A sight beyond imagination:
Rack and ruin of Central Station.
She cried, “How could it come to pass,
Alas, a pile of shattered glass!”
And then, with greater sadness turned
And saw an entrance had been burned.
“No, they cannot cower me,
Vandals on a wrecking spree.
For freedom I arise and fight:
To travel safely is your right.”
Someone was saying on the radio this morning that the pictures of “comfort women” were lifted from a porn site dated 2017.. Is this correct?
Yeah it is correct @Des Espoir
Will we get to see a Mainland newspaper run the headline ‘Fitch Ratings Does Not Understand China’, or will they be lumped in with the ‘Evil Foreign Forces’?
Des Espoir: It is allegedly from a Vietnamese porno.
@Batty: Waiting for the joshua wong spin on that one then.
Matthew “Penfold” Cheung’s unguarded moment of truthfulness that nearly caused the police mutiny reminded me of the WH Auden verse:
Private faces in public places
Are wiser and nicer
Than public faces in private places.
The Fitch rating downgrade due to accelerated mainlandisation happened on the 5th, so catch on they did not…
Look, my friend told me that he knew a woman who’s daughter had a friend who said her friend had sex with a guy at the protest.
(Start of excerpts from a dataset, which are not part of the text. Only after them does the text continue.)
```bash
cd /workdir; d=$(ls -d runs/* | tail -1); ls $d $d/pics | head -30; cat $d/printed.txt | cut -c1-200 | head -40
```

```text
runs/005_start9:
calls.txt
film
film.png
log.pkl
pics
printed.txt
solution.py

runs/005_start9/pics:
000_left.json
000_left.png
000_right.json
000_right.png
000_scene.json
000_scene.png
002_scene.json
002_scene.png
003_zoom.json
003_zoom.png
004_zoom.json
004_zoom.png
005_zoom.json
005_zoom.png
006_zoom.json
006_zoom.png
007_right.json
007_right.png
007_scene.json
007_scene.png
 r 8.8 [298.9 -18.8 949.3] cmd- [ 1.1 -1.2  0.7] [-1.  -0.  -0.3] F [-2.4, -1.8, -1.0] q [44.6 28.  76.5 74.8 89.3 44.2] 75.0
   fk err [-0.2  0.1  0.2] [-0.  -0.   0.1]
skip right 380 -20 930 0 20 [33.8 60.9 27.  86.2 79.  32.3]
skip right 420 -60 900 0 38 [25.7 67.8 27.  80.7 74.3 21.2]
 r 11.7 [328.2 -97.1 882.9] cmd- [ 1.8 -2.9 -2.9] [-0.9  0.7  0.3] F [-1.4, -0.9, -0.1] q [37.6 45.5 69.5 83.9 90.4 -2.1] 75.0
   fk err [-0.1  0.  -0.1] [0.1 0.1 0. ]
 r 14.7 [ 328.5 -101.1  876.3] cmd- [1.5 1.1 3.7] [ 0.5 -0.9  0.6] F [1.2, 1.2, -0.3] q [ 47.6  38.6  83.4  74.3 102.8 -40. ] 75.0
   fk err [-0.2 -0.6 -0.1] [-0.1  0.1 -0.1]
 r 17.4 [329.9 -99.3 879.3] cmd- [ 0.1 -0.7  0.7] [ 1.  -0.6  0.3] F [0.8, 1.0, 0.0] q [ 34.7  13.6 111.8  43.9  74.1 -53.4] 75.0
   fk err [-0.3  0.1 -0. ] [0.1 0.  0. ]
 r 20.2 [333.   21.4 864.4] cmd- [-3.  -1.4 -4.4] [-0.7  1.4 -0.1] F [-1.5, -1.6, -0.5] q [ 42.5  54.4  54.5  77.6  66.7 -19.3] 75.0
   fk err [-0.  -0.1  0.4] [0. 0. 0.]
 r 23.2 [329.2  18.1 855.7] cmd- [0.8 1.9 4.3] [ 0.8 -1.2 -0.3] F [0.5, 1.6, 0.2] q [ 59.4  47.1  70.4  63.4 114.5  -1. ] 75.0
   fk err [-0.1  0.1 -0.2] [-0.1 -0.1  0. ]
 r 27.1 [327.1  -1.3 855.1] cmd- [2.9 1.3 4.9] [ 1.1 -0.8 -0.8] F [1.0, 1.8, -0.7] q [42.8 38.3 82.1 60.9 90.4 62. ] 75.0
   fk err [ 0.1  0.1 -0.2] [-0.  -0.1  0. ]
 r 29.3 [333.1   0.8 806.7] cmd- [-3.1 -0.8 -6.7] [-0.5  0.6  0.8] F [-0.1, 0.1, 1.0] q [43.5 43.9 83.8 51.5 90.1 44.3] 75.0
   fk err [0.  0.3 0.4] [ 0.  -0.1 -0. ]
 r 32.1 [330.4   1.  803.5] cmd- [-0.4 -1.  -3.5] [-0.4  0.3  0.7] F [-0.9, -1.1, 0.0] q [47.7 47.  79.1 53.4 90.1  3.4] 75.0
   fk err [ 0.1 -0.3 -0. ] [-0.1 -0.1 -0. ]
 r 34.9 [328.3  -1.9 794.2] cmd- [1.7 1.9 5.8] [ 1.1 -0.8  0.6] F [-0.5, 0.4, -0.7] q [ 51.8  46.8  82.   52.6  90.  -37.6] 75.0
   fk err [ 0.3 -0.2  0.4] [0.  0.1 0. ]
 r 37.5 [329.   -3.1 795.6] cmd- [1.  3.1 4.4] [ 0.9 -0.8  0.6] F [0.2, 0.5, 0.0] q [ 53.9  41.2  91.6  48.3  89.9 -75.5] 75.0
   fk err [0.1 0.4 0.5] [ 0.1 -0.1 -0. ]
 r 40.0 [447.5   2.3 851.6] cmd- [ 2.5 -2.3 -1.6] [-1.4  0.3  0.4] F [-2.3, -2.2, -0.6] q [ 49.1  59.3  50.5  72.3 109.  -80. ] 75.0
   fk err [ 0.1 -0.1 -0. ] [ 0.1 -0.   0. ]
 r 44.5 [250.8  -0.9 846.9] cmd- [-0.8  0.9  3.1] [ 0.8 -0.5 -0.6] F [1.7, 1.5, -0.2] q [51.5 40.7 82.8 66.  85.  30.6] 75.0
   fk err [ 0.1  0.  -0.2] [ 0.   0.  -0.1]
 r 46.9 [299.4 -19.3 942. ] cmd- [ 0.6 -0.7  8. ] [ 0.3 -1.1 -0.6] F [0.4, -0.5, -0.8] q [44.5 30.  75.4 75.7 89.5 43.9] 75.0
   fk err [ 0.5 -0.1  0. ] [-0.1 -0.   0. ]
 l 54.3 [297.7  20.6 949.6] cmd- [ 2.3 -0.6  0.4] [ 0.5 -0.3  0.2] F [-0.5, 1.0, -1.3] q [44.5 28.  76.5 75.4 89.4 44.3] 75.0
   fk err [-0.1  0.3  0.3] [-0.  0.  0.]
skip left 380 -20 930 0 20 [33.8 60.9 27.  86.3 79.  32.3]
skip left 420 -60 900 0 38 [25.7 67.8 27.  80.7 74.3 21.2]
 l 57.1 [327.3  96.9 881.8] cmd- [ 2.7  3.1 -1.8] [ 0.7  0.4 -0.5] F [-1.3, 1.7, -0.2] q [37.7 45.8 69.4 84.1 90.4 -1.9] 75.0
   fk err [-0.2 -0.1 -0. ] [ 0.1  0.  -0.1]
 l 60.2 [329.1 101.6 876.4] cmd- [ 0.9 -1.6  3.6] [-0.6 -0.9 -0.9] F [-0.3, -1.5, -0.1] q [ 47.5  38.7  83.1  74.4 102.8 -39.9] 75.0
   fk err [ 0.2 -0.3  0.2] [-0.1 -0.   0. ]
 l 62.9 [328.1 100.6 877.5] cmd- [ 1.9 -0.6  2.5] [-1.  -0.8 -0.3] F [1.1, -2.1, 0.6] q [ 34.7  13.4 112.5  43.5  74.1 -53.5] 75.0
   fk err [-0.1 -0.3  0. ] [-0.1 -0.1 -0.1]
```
See? Foreign forces.
Chaps, it over for Hong Kong. Either accept the new reality or move on. We had a decent run. By the sound of it, most of you can opt to head home to the UK, if it’s still intact. Penang is a good option, at least you can pretend to be expats there.
“…head home to the UK…”
My goodness, are there still any of those left in Hong Kong?
@Thomas – “most of you can opt to head home to the UK, if it’s still intact.” Unless someone assassinates Boris Johnson in the next few weeks, it won’t be. And our options to retire to other EU countries will be buggered as well.
@Thomas The Tank Engine: “Either accept the new reality or move on.”
Exactly. All good parties come to an end. As the calendar keeps on rolling, the desire for every day to be Christmas is by January 3 a distant memory (for me, by lunchtime on December 25). All the best, good luck etc.
Revolution and debauchery go together like peas and carrots.